Publié le par dans Rémunération BTP.

Un arrêt récent est l’occasion de rappeler les conditions nécessaires à l’octroi d’une contrepartie sous forme de repos ou sous forme financière à vos salariés pour les temps d’habillage et de déshabillage.

Temps d’habillage et de déshabillage : un petit rappel de la définition

Le Code du Travail définit ce temps d’habillage et de déshabillage comme étant « le temps nécessaire aux opérations d'habillage et de déshabillage, lorsque le port d'une tenue de travail est imposé par des dispositions légales, des stipulations conventionnelles, le règlement intérieur ou le contrat de travail et que l'habillage et le déshabillage doivent être réalisés dans l'entreprise ou sur le lieu de travail, fait l'objet de contreparties. Ces contreparties sont accordées soit sous forme de repos, soit sous forme financière ».

L’attribution d’une contrepartie financière aux temps d’habillage et de déshabillage est donc soumise à deux conditions cumulatives :

  • votre salarié doit être astreint de porter une tenue de travail ;
  • il doit être obligé de la revêtir et de l’enlever sur le lieu de travail.

Contrepartie au temps d’habillage et de déshabillage : un exemple de contentieux

Dans cette affaire, des salariés d’une entreprise de Travaux publics ont saisi la juridiction prud’homale en référé, procédure d’urgence, afin de se voir payer une contrepartie au temps nécessaire aux opérations d’habillage et de déshabillage.

La cour d’appel avait décidé qu’il n’y avait lieu à référé au motif qu’il n’existait pas de trouble manifestement illicite et qu’il existait une contestation sérieuse à l’obligation de verser une contrepartie aux salariés, ce que confirme la Haute Juridiction.

Notez-le
La notion d'urgence peut être admise s'agissant pour les salariés d'obtenir une contrepartie financière des temps d'habillage et de déshabillage mais il faut pour pouvoir ordonner toutes mesures ou allouer aux salariés une provision qu'il n'y ait pas de contestation sérieuse ou que l'existence de l'obligation ne soit pas sérieusement contestable.

La nécessité de s’habiller et se déshabiller sur le lieu de travail était notamment mise en question.

Si le caractère particulièrement insalubre et salissant du travail des salariés avait été mis en avant, la Cour de cassation souligne que les enrobés de bitume et de goudrons ne font pas partie de la liste des travaux salissants fixés par arrêté.

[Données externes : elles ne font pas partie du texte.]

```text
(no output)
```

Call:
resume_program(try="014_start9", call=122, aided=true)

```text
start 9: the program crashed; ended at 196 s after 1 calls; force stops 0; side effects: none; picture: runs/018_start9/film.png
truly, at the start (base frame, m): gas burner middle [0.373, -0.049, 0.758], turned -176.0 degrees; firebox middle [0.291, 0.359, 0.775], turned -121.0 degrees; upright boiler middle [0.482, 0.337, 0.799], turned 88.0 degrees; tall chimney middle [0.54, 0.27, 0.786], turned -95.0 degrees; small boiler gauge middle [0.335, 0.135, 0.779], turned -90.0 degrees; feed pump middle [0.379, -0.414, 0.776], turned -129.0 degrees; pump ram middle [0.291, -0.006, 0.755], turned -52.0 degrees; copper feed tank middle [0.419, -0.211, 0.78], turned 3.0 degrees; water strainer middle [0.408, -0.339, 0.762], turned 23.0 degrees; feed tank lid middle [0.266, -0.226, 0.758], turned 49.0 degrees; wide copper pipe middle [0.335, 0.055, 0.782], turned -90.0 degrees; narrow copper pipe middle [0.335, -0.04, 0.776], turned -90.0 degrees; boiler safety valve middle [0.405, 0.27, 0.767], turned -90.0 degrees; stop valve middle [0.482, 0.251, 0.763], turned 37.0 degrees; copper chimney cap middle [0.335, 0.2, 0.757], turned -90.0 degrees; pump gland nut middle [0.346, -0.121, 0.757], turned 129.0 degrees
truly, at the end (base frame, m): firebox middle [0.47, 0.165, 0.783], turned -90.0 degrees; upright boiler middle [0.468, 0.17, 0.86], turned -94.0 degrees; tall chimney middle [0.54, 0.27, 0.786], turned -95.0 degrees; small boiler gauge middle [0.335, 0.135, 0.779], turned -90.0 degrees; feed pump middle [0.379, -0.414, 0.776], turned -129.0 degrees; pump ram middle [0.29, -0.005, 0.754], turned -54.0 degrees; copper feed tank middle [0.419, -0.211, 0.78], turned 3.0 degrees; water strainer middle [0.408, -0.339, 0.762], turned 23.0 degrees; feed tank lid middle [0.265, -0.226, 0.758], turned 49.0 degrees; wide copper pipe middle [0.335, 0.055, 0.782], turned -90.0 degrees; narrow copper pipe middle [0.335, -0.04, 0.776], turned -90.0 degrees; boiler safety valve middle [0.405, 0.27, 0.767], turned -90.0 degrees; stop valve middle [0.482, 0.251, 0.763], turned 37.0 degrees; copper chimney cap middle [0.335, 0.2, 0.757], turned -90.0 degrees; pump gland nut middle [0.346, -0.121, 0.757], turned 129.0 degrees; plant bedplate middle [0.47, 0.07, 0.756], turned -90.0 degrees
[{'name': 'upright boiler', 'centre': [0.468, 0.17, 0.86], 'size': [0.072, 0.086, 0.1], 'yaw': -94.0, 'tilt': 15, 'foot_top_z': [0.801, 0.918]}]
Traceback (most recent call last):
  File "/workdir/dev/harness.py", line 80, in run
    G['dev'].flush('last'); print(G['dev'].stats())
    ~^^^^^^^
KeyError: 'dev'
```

Liste des travaux nécessitant la mise à disposition de douches

Il a aussi été constaté que les directeurs de site témoignaient que de nombreux salariés venaient en tenue de travail à l'entreprise. Dès lors, la cour d’appel a fait ressortir qu'il n'était pas manifestement établi que les salariés aient l'obligation de revêtir et d'enlever leur tenue de travail sur leur lieu de travail.

Notez-le
L’obligation du port d’une tenue de travail avait aussi été contestée. Le règlement intérieur de cette entreprise de Travaux publics imposait seulement l’obligation aux salariés de porter leurs équipements de protection individuelle (casque, chaussures de sécurité etc.) et non une tenue de travail à proprement parlé. Autre argument mis en avant : les frais de nettoyage des vêtements engagés par la société, peu importants, qui pouvaient démontrer que les salariés n'effectuent pas des travaux salissants ou tout le moins de manière très limitée.

Pour toutes vos questions sur la rémunération des temps d’habillage et de déshabillage mais aussi des temps de pause ou de douche, les Editions Tissot vous conseillent leur documentation « Gérer le personnel du BTP ».


Cour de cassation, chambre sociale, 6 janvier 2021, n° 19-15.717 (l'attribution d'une contrepartie aux temps d'habillage et de déshabillage est soumise à deux conditions cumulatives tenant à ce que les salariés soient astreints au port d'une tenue de travail et à l'obligation de la revêtir et de l'enlever sur leur lieu de travail)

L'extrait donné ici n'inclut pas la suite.